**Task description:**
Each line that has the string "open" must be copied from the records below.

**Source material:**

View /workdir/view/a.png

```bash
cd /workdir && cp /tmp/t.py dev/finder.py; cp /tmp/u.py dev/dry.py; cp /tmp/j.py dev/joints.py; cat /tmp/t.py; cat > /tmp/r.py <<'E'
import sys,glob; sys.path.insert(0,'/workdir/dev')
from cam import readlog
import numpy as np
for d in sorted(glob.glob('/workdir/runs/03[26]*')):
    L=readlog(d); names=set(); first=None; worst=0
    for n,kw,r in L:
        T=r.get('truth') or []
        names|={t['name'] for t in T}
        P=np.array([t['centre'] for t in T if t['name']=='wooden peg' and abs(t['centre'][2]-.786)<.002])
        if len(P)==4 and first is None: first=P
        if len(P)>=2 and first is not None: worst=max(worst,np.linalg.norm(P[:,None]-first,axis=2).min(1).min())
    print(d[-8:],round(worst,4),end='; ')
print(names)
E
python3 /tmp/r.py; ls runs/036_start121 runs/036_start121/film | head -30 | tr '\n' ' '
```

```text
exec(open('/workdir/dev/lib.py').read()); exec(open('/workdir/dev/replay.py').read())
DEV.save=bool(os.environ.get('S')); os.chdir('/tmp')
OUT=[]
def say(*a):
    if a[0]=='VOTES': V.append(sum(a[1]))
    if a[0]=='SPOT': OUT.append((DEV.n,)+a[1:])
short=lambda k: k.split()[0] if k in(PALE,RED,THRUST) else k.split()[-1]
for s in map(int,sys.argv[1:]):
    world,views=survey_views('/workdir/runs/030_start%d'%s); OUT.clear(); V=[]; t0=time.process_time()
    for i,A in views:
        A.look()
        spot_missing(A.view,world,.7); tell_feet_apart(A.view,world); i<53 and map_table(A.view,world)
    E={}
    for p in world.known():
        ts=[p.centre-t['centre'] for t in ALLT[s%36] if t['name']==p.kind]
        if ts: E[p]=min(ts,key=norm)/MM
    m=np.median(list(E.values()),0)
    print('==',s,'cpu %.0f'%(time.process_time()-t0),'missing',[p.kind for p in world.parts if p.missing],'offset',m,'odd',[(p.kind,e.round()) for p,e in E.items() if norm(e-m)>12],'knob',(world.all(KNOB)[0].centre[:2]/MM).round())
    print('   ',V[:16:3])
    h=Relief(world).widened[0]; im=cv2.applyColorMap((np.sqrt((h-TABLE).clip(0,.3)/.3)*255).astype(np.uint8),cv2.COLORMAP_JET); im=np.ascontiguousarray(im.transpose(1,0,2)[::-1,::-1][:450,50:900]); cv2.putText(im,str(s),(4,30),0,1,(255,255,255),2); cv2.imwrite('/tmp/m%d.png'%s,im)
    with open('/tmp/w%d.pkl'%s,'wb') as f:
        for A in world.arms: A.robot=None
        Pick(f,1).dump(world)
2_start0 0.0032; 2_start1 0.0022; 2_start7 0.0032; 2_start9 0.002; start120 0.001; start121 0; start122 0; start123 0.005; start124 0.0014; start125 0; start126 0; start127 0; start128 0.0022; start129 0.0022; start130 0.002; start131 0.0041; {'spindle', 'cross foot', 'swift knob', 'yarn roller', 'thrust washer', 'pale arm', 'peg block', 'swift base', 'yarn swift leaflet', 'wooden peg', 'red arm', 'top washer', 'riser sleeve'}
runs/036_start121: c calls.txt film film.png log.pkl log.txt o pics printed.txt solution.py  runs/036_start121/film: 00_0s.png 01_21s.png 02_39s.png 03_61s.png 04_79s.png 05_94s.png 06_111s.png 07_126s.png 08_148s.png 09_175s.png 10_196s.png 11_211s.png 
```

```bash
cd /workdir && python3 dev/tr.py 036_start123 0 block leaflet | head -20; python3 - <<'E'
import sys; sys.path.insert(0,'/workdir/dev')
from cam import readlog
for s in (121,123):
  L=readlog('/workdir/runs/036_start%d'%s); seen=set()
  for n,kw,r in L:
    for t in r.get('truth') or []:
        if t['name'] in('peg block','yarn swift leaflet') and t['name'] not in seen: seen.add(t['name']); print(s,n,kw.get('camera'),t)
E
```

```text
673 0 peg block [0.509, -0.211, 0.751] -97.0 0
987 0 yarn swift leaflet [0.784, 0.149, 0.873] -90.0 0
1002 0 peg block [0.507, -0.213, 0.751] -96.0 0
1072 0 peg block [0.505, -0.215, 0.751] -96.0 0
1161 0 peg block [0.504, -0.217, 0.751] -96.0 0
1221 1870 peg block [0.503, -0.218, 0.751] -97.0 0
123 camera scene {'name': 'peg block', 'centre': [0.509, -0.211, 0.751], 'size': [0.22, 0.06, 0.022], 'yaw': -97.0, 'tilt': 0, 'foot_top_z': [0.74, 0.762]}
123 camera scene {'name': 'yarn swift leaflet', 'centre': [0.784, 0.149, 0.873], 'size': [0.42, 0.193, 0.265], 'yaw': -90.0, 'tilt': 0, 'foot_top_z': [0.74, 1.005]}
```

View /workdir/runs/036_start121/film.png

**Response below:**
exec(open('/workdir/dev/lib.py').read()); exec(open('/workdir/dev/replay.py').read())
    with open('/tmp/w%d.pkl'%s,'wb') as f:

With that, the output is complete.